Un crime atroce découvert dans le quartier Franc-Moisin - Bel Air
Les forces de l'ordre ont été confrontées à une scène macabre dans la nuit de lundi à mardi à Saint-Denis, en Seine-Saint-Denis. Un homme a été interpellé et placé en garde à vue, soupçonné d'avoir assassiné son locataire. L'affaire, qui reste encore mystérieuse sur certains aspects, a été révélée mardi par une source policière, confirmant une information initialement rapportée par Actu17.
La découverte des restes humains
Les policiers se sont rendus au domicile du suspect, situé dans une petite rue bordée de maisons du quartier Franc-Moisin - Bel Air, après avoir été alertés par la tante du locataire disparu. Celle-ci, inquiète de ne plus avoir de nouvelles de son neveu, s'était préalablement déplacée à cette adresse. Sans obtenir de réponse, elle avait constaté que le véhicule de la victime était toujours sur place, renforçant ses craintes.
Sur les lieux, les agents ont fait une découverte glaçante : des restes humains, posés sur une bâche et dans divers contenants. Cette trouvaille a immédiatement conduit à l'interpellation du propriétaire, qui a été placé en garde à vue pour meurtre et atteinte à l'intégrité d'un cadavre.

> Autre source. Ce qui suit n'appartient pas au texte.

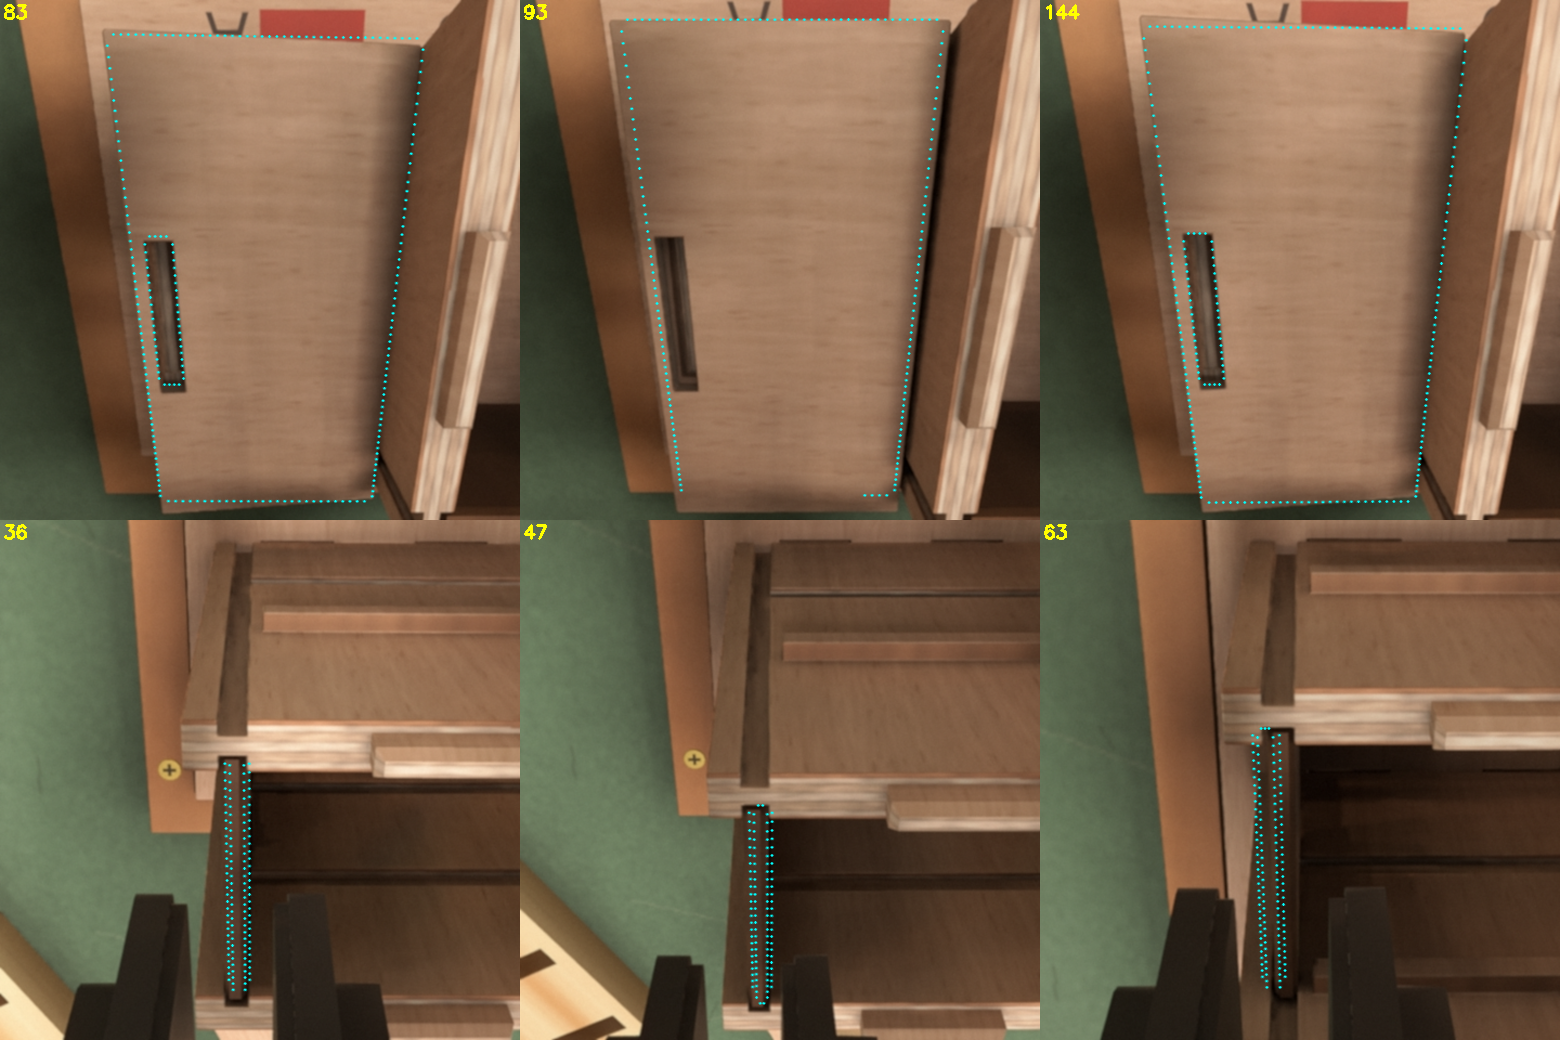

Les aveux du propriétaire et les circonstances du crime
Selon la source policière, le propriétaire a avoué avoir tué son locataire. Il aurait évoqué un différend remontant à la fin du mois dernier comme motif du crime. Les investigations suggèrent que le suspect aurait non seulement commis le meurtre, mais aussi mutilé le corps de la victime, un homme dans la trentaine. Des restes humains auraient été retrouvés dans des sacs-poubelle, selon les informations rapportées par Actu17.
L'enquête a également révélé un élément troublant : l'homme placé en garde à vue était en possession d'un document d'identité qui ne lui appartenait pas. Les autorités ont entrepris des recherches pour localiser la personne correspondant à cette identité, ajoutant une dimension supplémentaire à cette affaire complexe.
Cette tragédie met en lumière les tensions potentielles dans les relations propriétaire-locataire et soulève des questions sur la sécurité dans les logements. Les enquêteurs continuent leur travail pour élucider tous les aspects de ce crime, tandis que le suspect reste en garde à vue, confronté à des accusations graves.